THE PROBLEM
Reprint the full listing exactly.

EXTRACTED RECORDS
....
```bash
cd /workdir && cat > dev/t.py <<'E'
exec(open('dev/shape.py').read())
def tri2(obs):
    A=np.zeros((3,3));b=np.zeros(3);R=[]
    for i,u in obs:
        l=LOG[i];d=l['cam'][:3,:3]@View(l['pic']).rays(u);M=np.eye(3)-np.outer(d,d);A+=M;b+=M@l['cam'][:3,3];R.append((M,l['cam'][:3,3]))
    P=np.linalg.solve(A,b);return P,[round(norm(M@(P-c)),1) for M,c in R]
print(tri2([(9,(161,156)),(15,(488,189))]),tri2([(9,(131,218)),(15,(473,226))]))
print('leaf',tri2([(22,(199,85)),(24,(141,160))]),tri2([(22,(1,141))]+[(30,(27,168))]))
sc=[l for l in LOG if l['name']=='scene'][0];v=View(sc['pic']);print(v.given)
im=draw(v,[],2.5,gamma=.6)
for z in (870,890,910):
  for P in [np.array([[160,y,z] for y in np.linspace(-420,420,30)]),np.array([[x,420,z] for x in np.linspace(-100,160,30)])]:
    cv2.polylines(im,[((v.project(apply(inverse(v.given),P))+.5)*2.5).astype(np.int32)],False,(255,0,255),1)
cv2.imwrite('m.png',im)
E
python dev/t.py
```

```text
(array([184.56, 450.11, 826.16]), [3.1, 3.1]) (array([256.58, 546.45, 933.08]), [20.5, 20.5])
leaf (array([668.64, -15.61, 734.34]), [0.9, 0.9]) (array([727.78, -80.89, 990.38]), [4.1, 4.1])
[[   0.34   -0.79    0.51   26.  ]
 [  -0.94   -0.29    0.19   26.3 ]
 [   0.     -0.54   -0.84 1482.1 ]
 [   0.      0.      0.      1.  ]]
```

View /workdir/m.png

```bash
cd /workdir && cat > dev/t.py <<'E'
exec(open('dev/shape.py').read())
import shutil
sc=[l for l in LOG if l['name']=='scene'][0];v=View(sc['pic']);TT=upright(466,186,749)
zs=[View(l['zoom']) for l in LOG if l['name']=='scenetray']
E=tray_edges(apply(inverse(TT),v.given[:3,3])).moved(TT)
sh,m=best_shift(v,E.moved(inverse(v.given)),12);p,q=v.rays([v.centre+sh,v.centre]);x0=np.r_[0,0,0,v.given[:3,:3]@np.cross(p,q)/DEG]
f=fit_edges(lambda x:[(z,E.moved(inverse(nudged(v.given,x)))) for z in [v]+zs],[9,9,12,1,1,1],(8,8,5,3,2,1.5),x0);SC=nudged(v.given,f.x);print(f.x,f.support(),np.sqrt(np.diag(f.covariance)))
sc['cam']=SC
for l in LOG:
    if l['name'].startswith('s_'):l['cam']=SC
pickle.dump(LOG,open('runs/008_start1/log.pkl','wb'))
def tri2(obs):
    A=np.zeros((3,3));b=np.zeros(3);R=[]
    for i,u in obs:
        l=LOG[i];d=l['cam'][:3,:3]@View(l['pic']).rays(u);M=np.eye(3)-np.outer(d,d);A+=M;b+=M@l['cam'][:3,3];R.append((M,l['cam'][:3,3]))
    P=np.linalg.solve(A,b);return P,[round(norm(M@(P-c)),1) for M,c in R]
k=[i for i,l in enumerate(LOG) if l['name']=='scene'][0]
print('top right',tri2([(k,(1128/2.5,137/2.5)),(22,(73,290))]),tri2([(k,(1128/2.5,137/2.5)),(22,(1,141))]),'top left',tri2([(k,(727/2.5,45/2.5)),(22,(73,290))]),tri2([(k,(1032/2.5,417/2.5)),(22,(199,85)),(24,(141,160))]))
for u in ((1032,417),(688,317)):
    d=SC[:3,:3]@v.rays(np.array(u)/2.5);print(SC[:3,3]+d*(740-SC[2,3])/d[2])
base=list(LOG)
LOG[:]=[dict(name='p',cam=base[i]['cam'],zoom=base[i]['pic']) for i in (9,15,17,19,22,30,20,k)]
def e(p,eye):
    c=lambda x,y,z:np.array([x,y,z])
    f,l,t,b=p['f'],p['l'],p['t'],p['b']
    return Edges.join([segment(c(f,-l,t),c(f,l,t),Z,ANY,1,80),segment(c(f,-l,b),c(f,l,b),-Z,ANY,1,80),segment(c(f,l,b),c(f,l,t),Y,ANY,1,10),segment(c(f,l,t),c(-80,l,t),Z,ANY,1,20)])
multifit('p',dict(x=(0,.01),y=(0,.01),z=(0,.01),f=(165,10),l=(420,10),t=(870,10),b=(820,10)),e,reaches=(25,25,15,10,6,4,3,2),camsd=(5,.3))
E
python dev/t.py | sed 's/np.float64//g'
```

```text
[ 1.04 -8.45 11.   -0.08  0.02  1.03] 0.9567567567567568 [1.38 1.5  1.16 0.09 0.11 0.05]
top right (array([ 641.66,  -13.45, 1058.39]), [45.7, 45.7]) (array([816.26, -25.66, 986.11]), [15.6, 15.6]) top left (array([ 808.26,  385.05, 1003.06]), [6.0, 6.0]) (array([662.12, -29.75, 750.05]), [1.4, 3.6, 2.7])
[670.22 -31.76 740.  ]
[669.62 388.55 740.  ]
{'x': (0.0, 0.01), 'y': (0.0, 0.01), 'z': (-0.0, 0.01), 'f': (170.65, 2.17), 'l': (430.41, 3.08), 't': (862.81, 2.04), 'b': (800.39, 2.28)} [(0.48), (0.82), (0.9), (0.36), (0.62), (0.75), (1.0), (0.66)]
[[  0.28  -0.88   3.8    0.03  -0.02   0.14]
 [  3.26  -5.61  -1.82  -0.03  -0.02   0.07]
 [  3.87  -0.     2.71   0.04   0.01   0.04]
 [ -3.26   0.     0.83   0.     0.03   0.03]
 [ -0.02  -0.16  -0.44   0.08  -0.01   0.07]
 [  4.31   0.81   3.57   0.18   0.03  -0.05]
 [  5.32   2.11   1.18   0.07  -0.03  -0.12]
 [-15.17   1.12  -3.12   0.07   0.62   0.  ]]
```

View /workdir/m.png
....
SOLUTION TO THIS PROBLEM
```bash
cd /workdir && cat > dev/t.py <<'E'
exec(open('dev/shape.py').read())
def tri2(obs):
    A=np.zeros((3,3));b=np.zeros(3);R=[]
    for i,u in obs:
        l=LOG[i];d=l['cam'][:3,:3]@View(l['pic']).rays(u);M=np.eye(3)-np.outer(d,d);A+=M;b+=M@l['cam'][:3,3];R.append((M,l['cam'][:3,3]))
    P=np.linalg.solve(A,b);return P,[round(norm(M@(P-c)),1) for M,c in R]
print(tri2([(9,(161,156)),(15,(488,189))]),tri2([(9,(131,218)),(15,(473,226))]))
print('leaf',tri2([(22,(199,85)),(24,(141,160))]),tri2([(22,(1,141))]+[(30,(27,168))]))
sc=[l for l in LOG if l['name']=='scene'][0];v=View(sc['pic']);print(v.given)
im=draw(v,[],2.5,gamma=.6)
for z in (870,890,910):
  for P in [np.array([[160,y,z] for y in np.linspace(-420,420,30)]),np.array([[x,420,z] for x in np.linspace(-100,160,30)])]:
    cv2.polylines(im,[((v.project(apply(inverse(v.given),P))+.5)*2.5).astype(np.int32)],False,(255,0,255),1)
cv2.imwrite('m.png',im)
E
python dev/t.py
```

```text
(array([184.56, 450.11, 826.16]), [3.1, 3.1]) (array([256.58, 546.45, 933.08]), [20.5, 20.5])
leaf (array([668.64, -15.61, 734.34]), [0.9, 0.9]) (array([727.78, -80.89, 990.38]), [4.1, 4.1])
[[   0.34   -0.79    0.51   26.  ]
 [  -0.94   -0.29    0.19   26.3 ]
 [   0.     -0.54   -0.84 1482.1 ]
 [   0.      0.      0.      1.  ]]
```

View /workdir/m.png

```bash
cd /workdir && cat > dev/t.py <<'E'
exec(open('dev/shape.py').read())
import shutil
sc=[l for l in LOG if l['name']=='scene'][0];v=View(sc['pic']);TT=upright(466,186,749)
zs=[View(l['zoom']) for l in LOG if l['name']=='scenetray']
E=tray_edges(apply(inverse(TT),v.given[:3,3])).moved(TT)
sh,m=best_shift(v,E.moved(inverse(v.given)),12);p,q=v.rays([v.centre+sh,v.centre]);x0=np.r_[0,0,0,v.given[:3,:3]@np.cross(p,q)/DEG]
f=fit_edges(lambda x:[(z,E.moved(inverse(nudged(v.given,x)))) for z in [v]+zs],[9,9,12,1,1,1],(8,8,5,3,2,1.5),x0);SC=nudged(v.given,f.x);print(f.x,f.support(),np.sqrt(np.diag(f.covariance)))
sc['cam']=SC
for l in LOG:
    if l['name'].startswith('s_'):l['cam']=SC
pickle.dump(LOG,open('runs/008_start1/log.pkl','wb'))
def tri2(obs):
    A=np.zeros((3,3));b=np.zeros(3);R=[]
    for i,u in obs:
        l=LOG[i];d=l['cam'][:3,:3]@View(l['pic']).rays(u);M=np.eye(3)-np.outer(d,d);A+=M;b+=M@l['cam'][:3,3];R.append((M,l['cam'][:3,3]))
    P=np.linalg.solve(A,b);return P,[round(norm(M@(P-c)),1) for M,c in R]
k=[i for i,l in enumerate(LOG) if l['name']=='scene'][0]
print('top right',tri2([(k,(1128/2.5,137/2.5)),(22,(73,290))]),tri2([(k,(1128/2.5,137/2.5)),(22,(1,141))]),'top left',tri2([(k,(727/2.5,45/2.5)),(22,(73,290))]),tri2([(k,(1032/2.5,417/2.5)),(22,(199,85)),(24,(141,160))]))
for u in ((1032,417),(688,317)):
    d=SC[:3,:3]@v.rays(np.array(u)/2.5);print(SC[:3,3]+d*(740-SC[2,3])/d[2])
base=list(LOG)
LOG[:]=[dict(name='p',cam=base[i]['cam'],zoom=base[i]['pic']) for i in (9,15,17,19,22,30,20,k)]
def e(p,eye):
    c=lambda x,y,z:np.array([x,y,z])
    f,l,t,b=p['f'],p['l'],p['t'],p['b']
    return Edges.join([segment(c(f,-l,t),c(f,l,t),Z,ANY,1,80),segment(c(f,-l,b),c(f,l,b),-Z,ANY,1,80),segment(c(f,l,b),c(f,l,t),Y,ANY,1,10),segment(c(f,l,t),c(-80,l,t),Z,ANY,1,20)])
multifit('p',dict(x=(0,.01),y=(0,.01),z=(0,.01),f=(165,10),l=(420,10),t=(870,10),b=(820,10)),e,reaches=(25,25,15,10,6,4,3,2),camsd=(5,.3))
E
python dev/t.py | sed 's/np.float64//g'
```

```text
[ 1.04 -8.45 11.   -0.08  0.02  1.03] 0.9567567567567568 [1.38 1.5  1.16 0.09 0.11 0.05]
top right (array([ 641.66,  -13.45, 1058.39]), [45.7, 45.7]) (array([816.26, -25.66, 986.11]), [15.6, 15.6]) top left (array([ 808.26,  385.05, 1003.06]), [6.0, 6.0]) (array([662.12, -29.75, 750.05]), [1.4, 3.6, 2.7])
[670.22 -31.76 740.  ]
[669.62 388.55 740.  ]
{'x': (0.0, 0.01), 'y': (0.0, 0.01), 'z': (-0.0, 0.01), 'f': (170.65, 2.17), 'l': (430.41, 3.08), 't': (862.81, 2.04), 'b': (800.39, 2.28)} [(0.48), (0.82), (0.9), (0.36), (0.62), (0.75), (1.0), (0.66)]
[[  0.28  -0.88   3.8    0.03  -0.02   0.14]
 [  3.26  -5.61  -1.82  -0.03  -0.02   0.07]
 [  3.87  -0.     2.71   0.04   0.01   0.04]
 [ -3.26   0.     0.83   0.     0.03   0.03]
 [ -0.02  -0.16  -0.44   0.08  -0.01   0.07]
 [  4.31   0.81   3.57   0.18   0.03  -0.05]
 [  5.32   2.11   1.18   0.07  -0.03  -0.12]
 [-15.17   1.12  -3.12   0.07   0.62   0.  ]]
```

View /workdir/m.png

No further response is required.